Complete step by step answer:
Here, we have been provided with three concurrent lines \[ax+{{a}^{2}}y+1=0,bx+{{b}^{2}}y+1=0\] and \[cx+{{c}^{2}}y+1=0.\] We have to prove that either a = b, b = c or c = a. Now, we know that when three lines are given by the equations \[{{a}_{1}}x+{{b}_{1}}y+{{c}_{1}}=0,{{a}_{2}}x+{{b}_{2}}y+{{c}_{2}}=0\] and \[{{a}_{3}}x+{{b}_{3}}y+{{c}_{3}}=0\] are concurrent then the determinant of the matrix formed by the coefficients of x, y and the constant terms equals 0. Therefore, we have,
\[\left| \begin{matrix}
   {{a}_{1}} & {{b}_{1}} & {{c}_{1}} \\
   {{a}_{2}} & {{b}_{2}} & {{c}_{2}} \\
   {{a}_{3}} & {{b}_{3}} & {{c}_{3}} \\
\end{matrix} \right|=0\]
So, applying the similar condition for the three lines given in the question, we get,
\[\Rightarrow \left| \begin{matrix}
   a & {{a}^{2}} & 1 \\
   b & {{b}^{2}} & 1 \\
   c & {{c}^{2}} & 1 \\
\end{matrix} \right|=0\]
Now, performing the raw operation, \[{{R}_{1}}\to {{R}_{1}}-{{R}_{2}}\] and \[{{R}_{2}}\to {{R}_{2}}-{{R}_{3}},\] we get,
\[\Rightarrow \left| \begin{matrix}
   a-b & {{a}^{2}}-{{b}^{2}} & 0 \\
   b-c & {{b}^{2}}-{{c}^{2}} & 0 \\
   c & {{c}^{2}} & 1 \\
\end{matrix} \right|=0\]
Using the algebraic identity, \[{{x}^{2}}-{{y}^{2}}=\left( x+y \right)\left( x-y \right),\] we get,
\[\Rightarrow \left| \begin{matrix}
   a-b & \left( a-b \right)\left( a+b \right) & 0 \\
   b-c & \left( b-c \right)\left( b+c \right) & 0 \\
   c & {{c}^{2}} & 1 \\
\end{matrix} \right|=0\]
Taking (a – b) common from the first row and (b – c) common from the second row, we get,
\[\Rightarrow \left| \begin{matrix}
   1 & \left( a+b \right) & 0 \\
   1 & \left( b+c \right) & 0 \\
   c & {{c}^{2}} & 1 \\
\end{matrix} \right|=0\]
Now, expanding the simplified determinant, we get,
\[\Rightarrow \left( a-b \right)\left( b-c \right)\times \left[ 1\times \left\{ \left( b+c \right)\times 1-{{c}^{2}}\times 0 \right\}-\left( a+b \right)\times \left\{ 1\times 1-c\times 0 \right\}+0\times \left\{ 1\times {{c}^{2}}-c\times \left( b+c \right) \right\} \right]=0\]
\[\Rightarrow \left( a-b \right)\left( b-c \right)\times \left[ \left( b+c \right)-\left( a+b \right) \right]=0\]
\[\Rightarrow \left( a-b \right)\left( b-c \right)\times \left[ b+c-a-b \right]=0\]
Cancelling the like terms, we get,
\[\Rightarrow \left( a-b \right)\left( b-c \right)\times \left( c-a \right)=0\]
\[\Rightarrow \left( a-b \right)\left( b-c \right)\left( c-a \right)=0\]
Substituting each term equal to 0, we get,
\[\Rightarrow \left( a-b \right)=0;\left( b-c \right)=0;\left( c-a \right)=0\]
\[\Rightarrow a=b;b=c;c=a\]
Hence, it is proved that at least two of the three constants a, b, c are equal.

Note:
 One must remember the condition of three lines to be concurrent to solve the above question.

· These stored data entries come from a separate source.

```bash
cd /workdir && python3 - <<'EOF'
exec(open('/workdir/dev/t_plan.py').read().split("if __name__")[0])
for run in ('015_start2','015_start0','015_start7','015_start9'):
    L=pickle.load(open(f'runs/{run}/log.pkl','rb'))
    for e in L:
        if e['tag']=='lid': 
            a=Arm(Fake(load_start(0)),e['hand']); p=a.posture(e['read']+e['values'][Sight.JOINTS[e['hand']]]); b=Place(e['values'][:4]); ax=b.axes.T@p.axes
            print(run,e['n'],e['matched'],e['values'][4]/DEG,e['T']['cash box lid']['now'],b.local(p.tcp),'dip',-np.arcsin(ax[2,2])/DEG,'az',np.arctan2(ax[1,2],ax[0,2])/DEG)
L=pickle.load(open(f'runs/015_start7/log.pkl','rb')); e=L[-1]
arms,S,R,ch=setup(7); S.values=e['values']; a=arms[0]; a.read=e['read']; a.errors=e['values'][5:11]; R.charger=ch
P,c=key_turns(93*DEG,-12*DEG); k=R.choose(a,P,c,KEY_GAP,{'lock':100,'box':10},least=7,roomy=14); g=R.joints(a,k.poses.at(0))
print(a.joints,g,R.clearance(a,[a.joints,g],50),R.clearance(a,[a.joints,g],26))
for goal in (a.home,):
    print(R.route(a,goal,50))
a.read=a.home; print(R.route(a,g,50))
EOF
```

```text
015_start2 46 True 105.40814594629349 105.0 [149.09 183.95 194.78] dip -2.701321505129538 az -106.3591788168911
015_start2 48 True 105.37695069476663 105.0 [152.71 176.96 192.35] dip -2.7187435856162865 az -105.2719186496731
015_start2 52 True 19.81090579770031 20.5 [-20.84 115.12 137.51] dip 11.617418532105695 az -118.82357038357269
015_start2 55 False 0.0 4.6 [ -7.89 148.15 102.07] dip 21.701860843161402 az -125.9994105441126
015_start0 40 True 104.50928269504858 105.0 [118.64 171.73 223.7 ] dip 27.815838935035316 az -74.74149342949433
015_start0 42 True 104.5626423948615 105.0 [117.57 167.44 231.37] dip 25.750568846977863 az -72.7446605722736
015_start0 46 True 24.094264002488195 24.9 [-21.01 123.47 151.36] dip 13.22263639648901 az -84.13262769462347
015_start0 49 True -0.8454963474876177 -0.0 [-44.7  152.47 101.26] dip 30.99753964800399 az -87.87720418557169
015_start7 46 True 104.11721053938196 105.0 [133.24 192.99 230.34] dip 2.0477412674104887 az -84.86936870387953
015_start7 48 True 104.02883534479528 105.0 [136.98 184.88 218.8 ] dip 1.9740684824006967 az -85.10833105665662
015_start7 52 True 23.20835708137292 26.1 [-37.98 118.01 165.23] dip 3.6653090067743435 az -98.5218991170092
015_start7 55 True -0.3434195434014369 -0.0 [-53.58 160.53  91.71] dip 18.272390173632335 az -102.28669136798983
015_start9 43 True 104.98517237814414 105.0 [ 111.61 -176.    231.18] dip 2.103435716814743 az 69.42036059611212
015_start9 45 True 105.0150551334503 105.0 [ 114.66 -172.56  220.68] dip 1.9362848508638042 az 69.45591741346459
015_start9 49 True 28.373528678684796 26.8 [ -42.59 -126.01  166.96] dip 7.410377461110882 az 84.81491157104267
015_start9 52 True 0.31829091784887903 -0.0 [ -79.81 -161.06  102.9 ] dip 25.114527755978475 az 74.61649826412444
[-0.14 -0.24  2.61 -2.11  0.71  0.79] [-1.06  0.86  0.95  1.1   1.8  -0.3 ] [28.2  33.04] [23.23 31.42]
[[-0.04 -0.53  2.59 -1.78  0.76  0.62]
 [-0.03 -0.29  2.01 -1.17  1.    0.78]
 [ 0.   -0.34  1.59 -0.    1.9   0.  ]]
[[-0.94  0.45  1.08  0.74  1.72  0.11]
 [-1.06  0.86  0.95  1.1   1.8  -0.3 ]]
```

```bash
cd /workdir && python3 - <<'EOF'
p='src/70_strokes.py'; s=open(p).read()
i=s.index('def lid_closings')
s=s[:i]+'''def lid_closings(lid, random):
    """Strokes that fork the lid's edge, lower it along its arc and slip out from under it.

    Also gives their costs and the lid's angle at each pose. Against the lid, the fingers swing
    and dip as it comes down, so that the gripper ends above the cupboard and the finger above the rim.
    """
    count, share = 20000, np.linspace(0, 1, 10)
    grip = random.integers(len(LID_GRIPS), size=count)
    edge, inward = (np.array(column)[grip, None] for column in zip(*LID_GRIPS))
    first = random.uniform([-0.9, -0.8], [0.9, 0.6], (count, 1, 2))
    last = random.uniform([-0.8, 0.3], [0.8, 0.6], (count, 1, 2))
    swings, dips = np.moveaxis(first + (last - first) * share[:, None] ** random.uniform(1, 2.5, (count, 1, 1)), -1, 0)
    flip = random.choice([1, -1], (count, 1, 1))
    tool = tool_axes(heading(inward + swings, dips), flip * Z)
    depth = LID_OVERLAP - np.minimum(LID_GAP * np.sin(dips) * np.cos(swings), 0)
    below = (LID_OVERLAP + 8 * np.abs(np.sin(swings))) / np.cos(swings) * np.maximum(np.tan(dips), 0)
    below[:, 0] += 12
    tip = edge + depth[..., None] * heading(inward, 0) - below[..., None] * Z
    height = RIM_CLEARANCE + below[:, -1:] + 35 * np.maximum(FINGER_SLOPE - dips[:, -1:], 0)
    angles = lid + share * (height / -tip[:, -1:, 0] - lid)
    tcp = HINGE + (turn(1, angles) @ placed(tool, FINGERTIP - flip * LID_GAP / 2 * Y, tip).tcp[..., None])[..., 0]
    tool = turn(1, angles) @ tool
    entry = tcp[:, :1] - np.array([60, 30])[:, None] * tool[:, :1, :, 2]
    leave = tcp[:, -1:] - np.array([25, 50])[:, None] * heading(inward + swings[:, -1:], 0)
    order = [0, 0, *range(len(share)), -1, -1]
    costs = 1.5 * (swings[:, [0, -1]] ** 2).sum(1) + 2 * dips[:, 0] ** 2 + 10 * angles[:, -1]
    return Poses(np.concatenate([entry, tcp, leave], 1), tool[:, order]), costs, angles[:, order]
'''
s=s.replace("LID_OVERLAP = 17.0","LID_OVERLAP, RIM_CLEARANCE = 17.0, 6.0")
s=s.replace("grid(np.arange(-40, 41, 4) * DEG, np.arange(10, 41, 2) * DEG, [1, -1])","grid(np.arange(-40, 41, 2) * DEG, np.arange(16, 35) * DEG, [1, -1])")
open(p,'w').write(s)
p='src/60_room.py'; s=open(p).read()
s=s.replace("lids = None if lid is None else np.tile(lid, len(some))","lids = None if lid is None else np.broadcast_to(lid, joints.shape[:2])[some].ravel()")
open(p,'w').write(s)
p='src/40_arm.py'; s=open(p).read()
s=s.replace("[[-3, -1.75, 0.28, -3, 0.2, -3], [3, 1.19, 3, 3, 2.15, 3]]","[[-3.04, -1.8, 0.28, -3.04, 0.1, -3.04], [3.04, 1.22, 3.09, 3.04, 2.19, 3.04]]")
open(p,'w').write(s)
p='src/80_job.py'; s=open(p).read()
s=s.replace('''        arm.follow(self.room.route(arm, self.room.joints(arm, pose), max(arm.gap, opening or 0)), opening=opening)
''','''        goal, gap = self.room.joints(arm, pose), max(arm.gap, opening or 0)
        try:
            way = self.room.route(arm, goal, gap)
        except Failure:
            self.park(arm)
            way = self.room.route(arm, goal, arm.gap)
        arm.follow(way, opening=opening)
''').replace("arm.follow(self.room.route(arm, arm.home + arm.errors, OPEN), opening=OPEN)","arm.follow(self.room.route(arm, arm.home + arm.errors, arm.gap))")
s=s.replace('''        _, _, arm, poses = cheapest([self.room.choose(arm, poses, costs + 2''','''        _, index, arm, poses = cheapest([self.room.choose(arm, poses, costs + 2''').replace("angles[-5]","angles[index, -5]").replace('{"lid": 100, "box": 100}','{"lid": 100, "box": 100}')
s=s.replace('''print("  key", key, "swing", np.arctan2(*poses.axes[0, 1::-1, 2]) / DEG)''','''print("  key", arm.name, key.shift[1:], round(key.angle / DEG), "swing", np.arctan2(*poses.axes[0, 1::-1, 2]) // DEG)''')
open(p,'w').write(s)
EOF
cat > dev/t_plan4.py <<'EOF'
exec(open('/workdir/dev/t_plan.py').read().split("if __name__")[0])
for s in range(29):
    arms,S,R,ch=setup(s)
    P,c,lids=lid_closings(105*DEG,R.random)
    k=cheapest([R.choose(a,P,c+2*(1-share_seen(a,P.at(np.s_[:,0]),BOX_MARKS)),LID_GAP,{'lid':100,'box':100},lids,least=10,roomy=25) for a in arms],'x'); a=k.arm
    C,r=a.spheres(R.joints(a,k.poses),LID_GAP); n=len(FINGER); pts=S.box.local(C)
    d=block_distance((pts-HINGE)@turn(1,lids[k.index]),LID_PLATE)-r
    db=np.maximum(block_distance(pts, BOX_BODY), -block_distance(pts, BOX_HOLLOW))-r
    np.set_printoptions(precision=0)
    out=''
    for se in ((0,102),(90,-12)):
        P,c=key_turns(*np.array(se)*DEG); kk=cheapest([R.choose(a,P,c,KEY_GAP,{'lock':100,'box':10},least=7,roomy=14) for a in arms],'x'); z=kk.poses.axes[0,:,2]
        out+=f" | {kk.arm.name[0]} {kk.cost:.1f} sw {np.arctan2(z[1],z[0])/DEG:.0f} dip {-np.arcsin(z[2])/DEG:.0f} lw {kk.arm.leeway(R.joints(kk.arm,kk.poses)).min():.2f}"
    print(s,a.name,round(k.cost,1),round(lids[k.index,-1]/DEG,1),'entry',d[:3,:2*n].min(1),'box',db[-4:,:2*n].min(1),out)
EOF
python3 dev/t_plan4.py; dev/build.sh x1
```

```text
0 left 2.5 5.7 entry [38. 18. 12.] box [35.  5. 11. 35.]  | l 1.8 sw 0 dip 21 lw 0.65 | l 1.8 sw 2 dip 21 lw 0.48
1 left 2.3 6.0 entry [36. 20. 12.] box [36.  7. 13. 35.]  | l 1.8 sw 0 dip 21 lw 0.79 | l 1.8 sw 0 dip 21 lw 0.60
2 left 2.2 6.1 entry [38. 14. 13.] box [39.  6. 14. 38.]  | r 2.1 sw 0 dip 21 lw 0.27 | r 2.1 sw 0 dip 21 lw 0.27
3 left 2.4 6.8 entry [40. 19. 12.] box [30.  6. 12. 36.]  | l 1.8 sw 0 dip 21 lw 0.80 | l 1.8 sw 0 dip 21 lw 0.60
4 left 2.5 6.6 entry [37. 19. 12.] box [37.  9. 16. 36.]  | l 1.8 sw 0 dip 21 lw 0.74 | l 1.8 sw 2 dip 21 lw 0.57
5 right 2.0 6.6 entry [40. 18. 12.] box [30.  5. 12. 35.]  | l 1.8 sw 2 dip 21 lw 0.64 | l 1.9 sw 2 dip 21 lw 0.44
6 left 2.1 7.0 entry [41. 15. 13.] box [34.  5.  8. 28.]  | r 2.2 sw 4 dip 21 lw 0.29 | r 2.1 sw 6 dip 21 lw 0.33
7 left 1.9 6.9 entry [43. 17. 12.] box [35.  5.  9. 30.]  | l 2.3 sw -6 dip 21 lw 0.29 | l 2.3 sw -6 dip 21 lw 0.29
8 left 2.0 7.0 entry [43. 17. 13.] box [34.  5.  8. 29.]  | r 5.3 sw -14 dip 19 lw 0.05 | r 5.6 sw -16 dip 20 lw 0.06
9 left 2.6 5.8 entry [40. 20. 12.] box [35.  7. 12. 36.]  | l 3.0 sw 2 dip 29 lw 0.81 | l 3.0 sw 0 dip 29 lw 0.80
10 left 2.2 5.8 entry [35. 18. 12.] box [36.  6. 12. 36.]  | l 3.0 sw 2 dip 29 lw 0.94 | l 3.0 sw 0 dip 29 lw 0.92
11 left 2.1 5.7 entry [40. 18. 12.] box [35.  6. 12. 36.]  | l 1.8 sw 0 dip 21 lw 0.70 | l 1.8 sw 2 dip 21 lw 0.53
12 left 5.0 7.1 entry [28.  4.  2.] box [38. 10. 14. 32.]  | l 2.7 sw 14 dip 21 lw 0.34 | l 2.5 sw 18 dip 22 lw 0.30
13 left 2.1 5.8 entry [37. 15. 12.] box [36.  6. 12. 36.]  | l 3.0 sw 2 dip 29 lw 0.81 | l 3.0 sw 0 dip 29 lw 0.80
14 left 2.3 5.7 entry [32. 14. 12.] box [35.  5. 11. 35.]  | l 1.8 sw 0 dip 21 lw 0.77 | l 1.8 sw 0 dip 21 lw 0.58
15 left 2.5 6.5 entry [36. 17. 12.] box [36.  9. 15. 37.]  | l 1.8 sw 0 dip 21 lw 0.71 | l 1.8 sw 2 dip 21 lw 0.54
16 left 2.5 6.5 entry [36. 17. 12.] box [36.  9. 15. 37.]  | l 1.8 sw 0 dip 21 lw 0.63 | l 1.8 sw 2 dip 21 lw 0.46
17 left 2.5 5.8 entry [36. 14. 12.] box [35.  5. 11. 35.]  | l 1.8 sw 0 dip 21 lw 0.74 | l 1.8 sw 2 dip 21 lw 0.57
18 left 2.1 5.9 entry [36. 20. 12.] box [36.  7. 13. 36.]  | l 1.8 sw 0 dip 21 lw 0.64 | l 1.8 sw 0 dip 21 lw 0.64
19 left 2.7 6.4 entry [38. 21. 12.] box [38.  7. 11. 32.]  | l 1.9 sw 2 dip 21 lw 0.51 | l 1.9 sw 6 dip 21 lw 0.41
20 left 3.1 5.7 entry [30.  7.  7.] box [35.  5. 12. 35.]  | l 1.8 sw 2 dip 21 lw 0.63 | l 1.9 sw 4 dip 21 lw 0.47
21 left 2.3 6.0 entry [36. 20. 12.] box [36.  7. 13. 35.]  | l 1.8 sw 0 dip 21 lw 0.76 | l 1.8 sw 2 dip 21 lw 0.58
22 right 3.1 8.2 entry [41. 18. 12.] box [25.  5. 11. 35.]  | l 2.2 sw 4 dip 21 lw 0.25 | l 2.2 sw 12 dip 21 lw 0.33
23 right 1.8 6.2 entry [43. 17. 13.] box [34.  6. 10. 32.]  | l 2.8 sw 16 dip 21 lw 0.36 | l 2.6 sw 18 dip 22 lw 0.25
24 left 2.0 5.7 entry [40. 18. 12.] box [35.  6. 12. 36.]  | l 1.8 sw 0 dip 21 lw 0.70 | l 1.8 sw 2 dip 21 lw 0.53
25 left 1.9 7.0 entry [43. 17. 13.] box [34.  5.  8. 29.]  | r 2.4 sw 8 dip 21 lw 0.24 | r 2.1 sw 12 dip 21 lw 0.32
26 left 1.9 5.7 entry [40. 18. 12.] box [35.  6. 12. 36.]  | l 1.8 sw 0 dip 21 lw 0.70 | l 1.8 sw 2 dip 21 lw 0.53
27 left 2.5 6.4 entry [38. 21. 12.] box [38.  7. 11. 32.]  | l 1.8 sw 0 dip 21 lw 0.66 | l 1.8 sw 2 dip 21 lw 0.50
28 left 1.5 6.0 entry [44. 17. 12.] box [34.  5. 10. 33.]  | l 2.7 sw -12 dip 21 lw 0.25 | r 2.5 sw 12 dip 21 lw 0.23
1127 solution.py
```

Actually concurrent lines are defined as a set of lines passing through a common point which means these sets of lines must have a solution and hence the condition of determinant arises. Note that we cannot expand the determinant directly at the first step because this may lead us to some tough calculations that are the reason why row and column operations are performed. Note that these operations do not change the value of the determinant.